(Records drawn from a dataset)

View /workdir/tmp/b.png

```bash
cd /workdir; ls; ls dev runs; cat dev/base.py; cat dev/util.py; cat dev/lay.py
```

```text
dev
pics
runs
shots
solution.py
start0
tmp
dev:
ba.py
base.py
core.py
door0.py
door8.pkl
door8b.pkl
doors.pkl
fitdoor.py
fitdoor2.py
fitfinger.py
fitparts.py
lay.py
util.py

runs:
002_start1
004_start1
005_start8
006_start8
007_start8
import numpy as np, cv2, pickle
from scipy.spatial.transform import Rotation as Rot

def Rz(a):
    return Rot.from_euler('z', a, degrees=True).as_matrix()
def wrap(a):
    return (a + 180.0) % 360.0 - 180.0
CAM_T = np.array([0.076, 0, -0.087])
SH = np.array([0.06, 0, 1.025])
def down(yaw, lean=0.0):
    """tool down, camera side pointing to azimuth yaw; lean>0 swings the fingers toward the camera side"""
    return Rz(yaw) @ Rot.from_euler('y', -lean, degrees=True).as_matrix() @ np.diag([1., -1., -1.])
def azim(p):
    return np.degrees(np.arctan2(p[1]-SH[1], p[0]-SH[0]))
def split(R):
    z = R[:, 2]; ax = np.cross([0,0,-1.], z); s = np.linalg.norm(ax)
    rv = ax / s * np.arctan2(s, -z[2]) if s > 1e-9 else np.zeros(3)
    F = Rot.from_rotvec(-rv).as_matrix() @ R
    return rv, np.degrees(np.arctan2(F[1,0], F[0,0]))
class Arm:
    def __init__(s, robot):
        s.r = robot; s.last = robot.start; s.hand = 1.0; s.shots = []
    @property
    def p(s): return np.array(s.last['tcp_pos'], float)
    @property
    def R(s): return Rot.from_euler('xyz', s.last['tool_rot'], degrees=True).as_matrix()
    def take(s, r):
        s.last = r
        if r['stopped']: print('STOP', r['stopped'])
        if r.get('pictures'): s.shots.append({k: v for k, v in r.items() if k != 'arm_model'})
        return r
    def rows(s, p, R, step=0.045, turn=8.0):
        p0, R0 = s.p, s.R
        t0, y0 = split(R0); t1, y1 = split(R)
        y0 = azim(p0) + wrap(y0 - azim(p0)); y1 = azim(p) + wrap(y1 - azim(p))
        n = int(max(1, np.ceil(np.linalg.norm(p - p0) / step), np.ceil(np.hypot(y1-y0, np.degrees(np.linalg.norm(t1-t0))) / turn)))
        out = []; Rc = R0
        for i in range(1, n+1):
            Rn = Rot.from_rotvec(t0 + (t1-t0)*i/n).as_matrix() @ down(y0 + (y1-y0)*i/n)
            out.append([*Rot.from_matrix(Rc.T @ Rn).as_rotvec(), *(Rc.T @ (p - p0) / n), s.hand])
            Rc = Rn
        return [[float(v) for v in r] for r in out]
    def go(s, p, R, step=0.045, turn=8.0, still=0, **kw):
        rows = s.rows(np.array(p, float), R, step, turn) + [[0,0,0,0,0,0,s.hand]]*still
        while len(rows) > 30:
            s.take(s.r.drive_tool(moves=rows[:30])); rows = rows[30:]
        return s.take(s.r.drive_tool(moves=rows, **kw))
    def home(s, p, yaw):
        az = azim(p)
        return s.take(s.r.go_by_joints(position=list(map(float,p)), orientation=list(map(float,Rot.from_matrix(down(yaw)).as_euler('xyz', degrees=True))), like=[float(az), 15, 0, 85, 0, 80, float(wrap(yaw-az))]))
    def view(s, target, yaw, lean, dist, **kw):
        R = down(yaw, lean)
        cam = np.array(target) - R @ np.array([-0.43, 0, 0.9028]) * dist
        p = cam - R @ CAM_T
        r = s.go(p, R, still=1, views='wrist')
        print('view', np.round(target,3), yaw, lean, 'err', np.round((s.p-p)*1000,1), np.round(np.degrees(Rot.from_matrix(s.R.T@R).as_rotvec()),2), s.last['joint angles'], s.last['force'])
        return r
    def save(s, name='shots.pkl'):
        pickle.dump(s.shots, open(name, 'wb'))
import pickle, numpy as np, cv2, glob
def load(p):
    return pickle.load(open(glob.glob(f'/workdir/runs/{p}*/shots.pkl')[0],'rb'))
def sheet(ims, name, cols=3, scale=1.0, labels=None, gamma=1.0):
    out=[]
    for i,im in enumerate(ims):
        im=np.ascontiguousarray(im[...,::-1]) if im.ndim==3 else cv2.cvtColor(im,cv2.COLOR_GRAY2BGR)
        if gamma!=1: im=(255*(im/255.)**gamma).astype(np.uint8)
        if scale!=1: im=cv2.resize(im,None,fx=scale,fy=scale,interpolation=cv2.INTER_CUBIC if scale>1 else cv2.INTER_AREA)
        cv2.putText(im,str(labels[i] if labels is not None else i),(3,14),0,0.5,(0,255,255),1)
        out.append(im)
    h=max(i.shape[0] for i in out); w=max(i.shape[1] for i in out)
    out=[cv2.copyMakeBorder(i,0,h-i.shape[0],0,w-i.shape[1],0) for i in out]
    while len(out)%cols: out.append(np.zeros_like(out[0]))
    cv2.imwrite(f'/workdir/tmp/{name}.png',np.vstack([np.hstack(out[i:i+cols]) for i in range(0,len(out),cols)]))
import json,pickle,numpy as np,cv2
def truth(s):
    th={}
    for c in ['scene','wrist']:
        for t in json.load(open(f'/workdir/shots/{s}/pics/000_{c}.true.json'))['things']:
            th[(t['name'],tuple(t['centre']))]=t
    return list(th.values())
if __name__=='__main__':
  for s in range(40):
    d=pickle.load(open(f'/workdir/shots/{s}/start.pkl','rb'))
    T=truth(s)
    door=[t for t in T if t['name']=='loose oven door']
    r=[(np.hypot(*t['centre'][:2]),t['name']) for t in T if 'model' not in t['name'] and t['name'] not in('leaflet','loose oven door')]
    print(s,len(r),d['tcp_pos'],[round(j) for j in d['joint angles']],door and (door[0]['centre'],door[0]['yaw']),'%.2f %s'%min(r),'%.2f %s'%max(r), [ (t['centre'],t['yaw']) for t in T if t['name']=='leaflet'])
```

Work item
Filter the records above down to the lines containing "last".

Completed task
        s.r = robot; s.last = robot.start; s.hand = 1.0; s.shots = []
    def p(s): return np.array(s.last['tcp_pos'], float)
    def R(s): return Rot.from_euler('xyz', s.last['tool_rot'], degrees=True).as_matrix()
        s.last = r
        print('view', np.round(target,3), yaw, lean, 'err', np.round((s.p-p)*1000,1), np.round(np.degrees(Rot.from_matrix(s.R.T@R).as_rotvec()),2), s.last['joint angles'], s.last['force'])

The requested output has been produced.